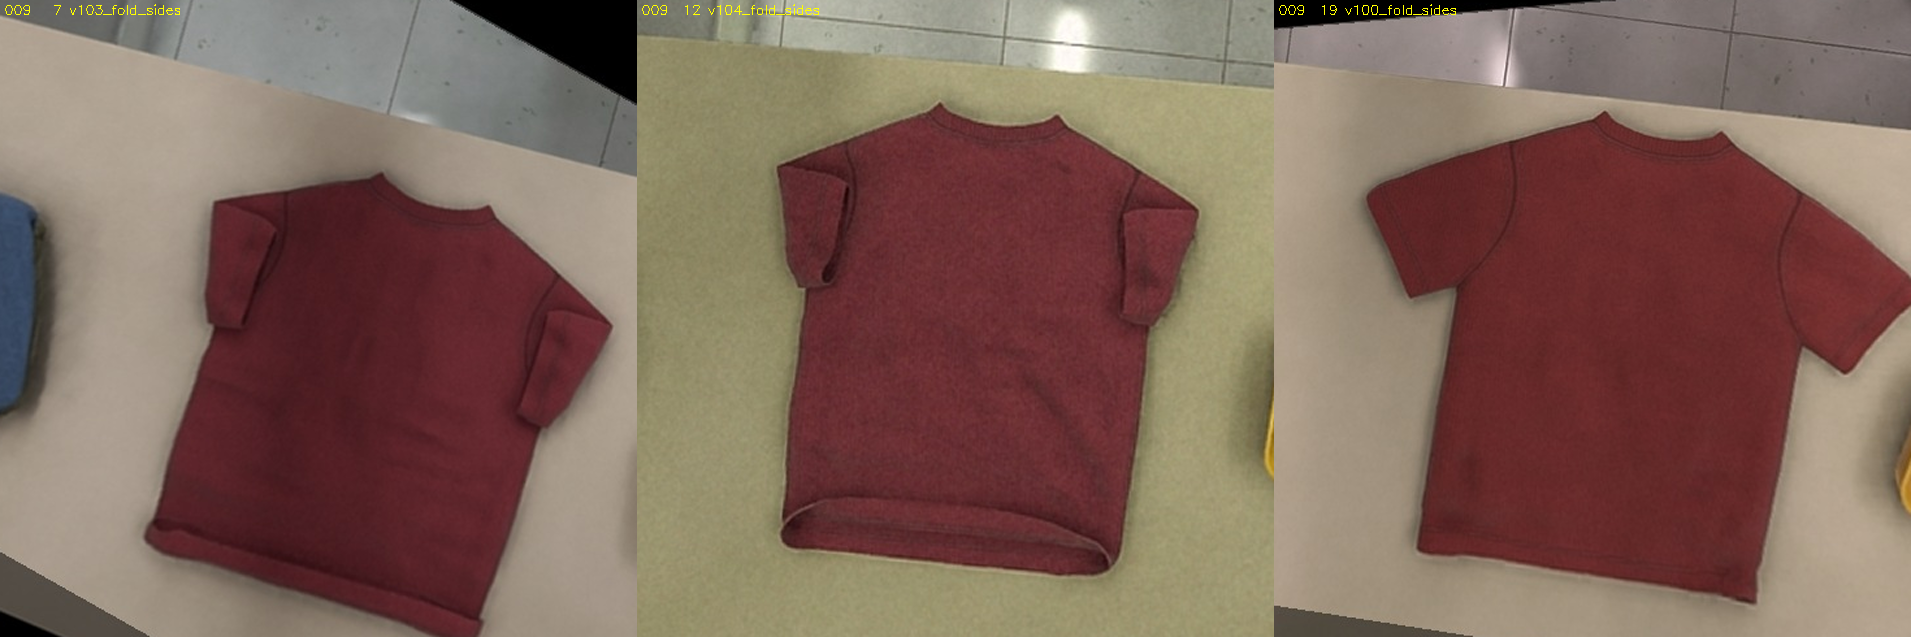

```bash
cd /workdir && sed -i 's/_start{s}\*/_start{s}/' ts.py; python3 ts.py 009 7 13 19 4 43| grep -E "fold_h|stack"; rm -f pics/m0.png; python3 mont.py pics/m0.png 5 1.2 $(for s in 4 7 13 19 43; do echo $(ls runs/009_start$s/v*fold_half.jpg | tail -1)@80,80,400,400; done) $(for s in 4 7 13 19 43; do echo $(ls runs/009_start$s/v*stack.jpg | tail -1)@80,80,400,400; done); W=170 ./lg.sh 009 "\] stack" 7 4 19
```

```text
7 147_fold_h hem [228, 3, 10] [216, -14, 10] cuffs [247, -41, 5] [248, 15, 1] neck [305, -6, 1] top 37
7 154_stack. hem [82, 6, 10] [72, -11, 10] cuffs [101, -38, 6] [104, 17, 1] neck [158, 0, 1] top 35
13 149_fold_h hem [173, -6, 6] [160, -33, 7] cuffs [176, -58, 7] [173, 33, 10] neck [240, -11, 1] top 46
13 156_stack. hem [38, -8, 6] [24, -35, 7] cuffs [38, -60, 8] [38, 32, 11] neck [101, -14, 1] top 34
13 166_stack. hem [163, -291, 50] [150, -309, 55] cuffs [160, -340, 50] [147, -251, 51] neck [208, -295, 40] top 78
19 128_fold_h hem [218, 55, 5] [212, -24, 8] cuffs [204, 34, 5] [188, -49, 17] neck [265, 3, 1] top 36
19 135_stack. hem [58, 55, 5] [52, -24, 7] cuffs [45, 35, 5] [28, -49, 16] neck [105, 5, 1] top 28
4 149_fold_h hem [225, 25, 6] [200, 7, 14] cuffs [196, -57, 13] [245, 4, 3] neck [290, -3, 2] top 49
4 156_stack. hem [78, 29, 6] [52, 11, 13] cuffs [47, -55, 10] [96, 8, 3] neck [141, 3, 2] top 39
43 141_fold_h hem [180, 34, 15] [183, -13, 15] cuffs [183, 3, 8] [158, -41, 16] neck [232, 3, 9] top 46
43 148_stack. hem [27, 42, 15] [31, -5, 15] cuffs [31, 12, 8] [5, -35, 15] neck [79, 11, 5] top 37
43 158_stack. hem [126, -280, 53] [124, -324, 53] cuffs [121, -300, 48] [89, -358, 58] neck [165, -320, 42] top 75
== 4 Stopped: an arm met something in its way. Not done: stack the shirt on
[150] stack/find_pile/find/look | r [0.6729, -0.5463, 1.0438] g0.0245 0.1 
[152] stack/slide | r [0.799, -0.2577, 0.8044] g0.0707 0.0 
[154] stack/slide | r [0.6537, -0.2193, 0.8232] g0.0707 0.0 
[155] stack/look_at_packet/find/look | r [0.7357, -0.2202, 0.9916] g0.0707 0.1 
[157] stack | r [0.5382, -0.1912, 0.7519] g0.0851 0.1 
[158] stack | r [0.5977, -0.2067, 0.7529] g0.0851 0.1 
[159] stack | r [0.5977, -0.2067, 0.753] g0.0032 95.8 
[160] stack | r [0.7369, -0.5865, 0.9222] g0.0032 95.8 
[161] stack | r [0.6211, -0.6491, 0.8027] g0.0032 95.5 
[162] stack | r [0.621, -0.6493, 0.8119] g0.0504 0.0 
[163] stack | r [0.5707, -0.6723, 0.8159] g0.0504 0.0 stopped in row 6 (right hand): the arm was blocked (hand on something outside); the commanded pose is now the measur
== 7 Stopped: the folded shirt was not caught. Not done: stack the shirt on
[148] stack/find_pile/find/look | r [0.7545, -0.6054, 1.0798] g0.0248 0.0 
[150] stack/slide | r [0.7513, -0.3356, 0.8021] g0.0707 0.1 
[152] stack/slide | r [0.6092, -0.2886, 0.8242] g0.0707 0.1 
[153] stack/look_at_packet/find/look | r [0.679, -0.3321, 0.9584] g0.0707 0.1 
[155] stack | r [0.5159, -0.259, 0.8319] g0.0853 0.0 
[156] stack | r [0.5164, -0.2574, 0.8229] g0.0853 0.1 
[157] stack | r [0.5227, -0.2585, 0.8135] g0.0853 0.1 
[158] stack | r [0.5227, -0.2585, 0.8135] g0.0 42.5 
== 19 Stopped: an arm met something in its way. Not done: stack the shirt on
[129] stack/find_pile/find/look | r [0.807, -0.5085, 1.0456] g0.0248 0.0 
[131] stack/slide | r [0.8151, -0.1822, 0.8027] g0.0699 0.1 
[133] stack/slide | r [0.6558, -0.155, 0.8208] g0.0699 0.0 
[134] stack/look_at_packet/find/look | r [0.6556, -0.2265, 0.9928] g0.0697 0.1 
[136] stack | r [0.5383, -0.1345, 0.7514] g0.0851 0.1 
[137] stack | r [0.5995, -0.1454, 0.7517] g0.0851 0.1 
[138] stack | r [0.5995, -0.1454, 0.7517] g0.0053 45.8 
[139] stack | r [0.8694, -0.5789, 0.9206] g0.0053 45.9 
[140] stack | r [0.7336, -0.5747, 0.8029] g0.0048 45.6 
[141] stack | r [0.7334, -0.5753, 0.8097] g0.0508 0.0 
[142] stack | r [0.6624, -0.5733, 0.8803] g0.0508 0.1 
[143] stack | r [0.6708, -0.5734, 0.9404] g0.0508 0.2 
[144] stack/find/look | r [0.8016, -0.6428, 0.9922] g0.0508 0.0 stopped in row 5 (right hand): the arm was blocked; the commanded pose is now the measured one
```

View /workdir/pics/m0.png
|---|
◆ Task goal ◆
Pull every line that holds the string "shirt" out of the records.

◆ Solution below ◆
== 4 Stopped: an arm met something in its way. Not done: stack the shirt on
== 7 Stopped: the folded shirt was not caught. Not done: stack the shirt on
== 19 Stopped: an arm met something in its way. Not done: stack the shirt on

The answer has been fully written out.